Social media is a weapon used by "the evil one."

Morrison went on to say that these 'groups' formed out of 'identity politics' lead to people being disrespectful and writing "stupid things on Facebook and the internet."

"I think it's an evil thing. I think it's a very evil thing," Morrison said. "And we've got to call it out and raise up our spiritual weapons against this because it's going to take our young people. It's going to take their courage, their hope... it's going to steal them. We've got to pray against that. Because it's such a corrosive thing we're seeing take place."

He said that while social media is great for connecting people, "those weapons can also be used by the evil one, and we need to call it out."

Morrison called on Christian leaders to help him "remind Australians how precious and unique they are."

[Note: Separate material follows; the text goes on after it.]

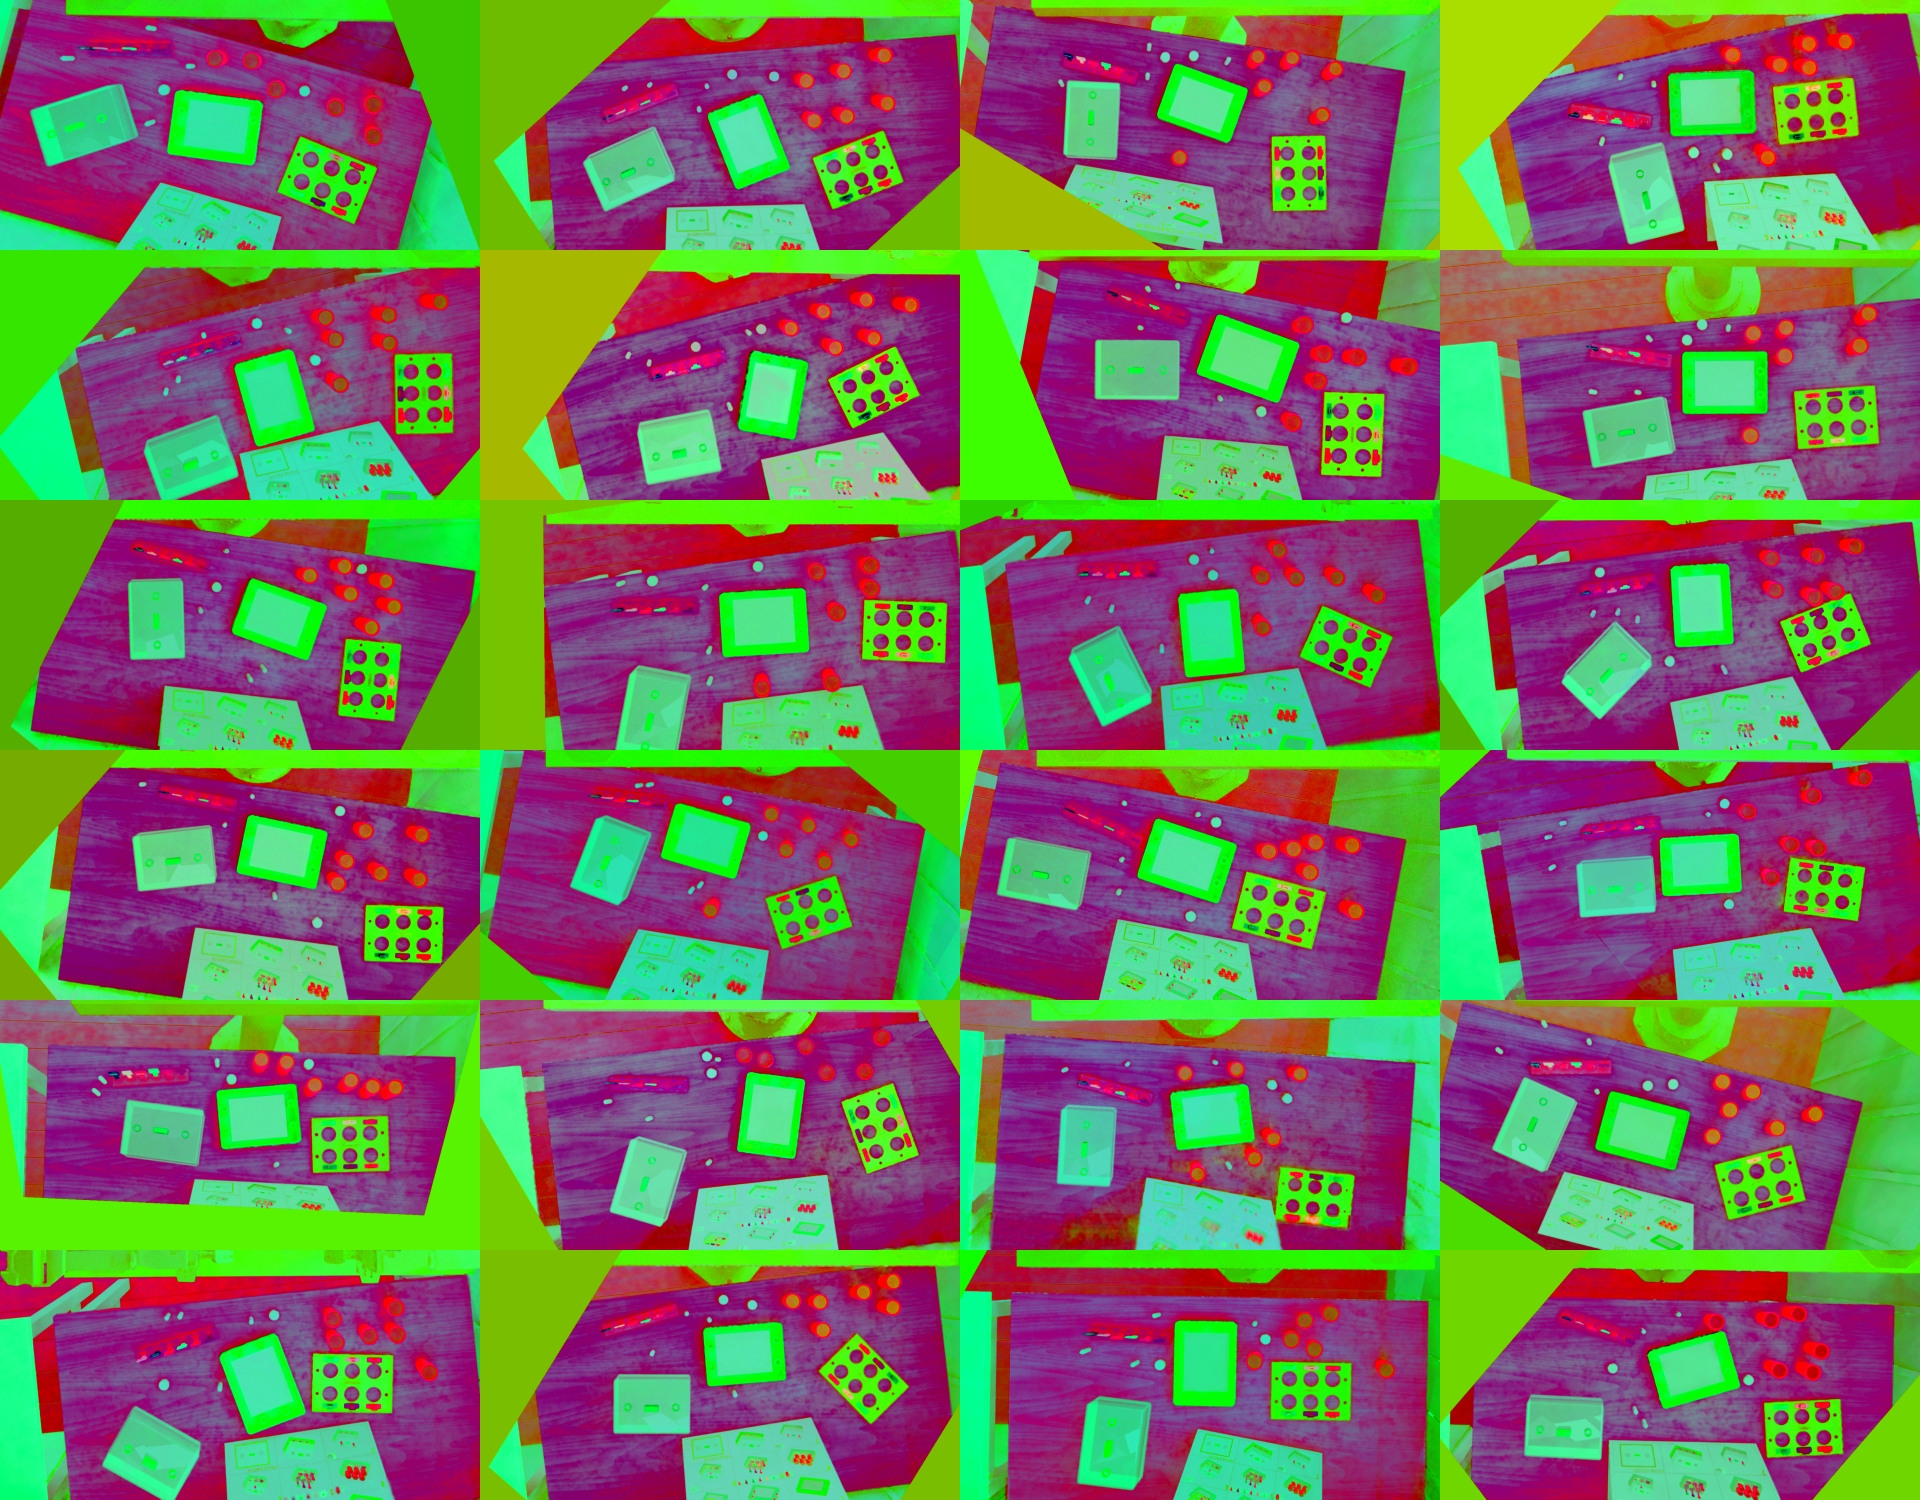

He had a religious epiphany in the Ken Duncan photographic gallery.

Morrison then told a story about a tough week on the 2019 election campaign where he found himself thinking "God, where are you? Where are you? I'd like a reminder if that's okay."

He was at Ken Duncan's photographic gallery on the Central Coast at the time, and there right in front of him was a huge picture of a soaring eagle.

"Of course, the verse hit me," he said. "They will soar on wings like eagles; they will run and not grow weary."

Morrison said the message he got that day was "Scott, you've got to run to not grow weary." 

He refers to being called on to do "God's work."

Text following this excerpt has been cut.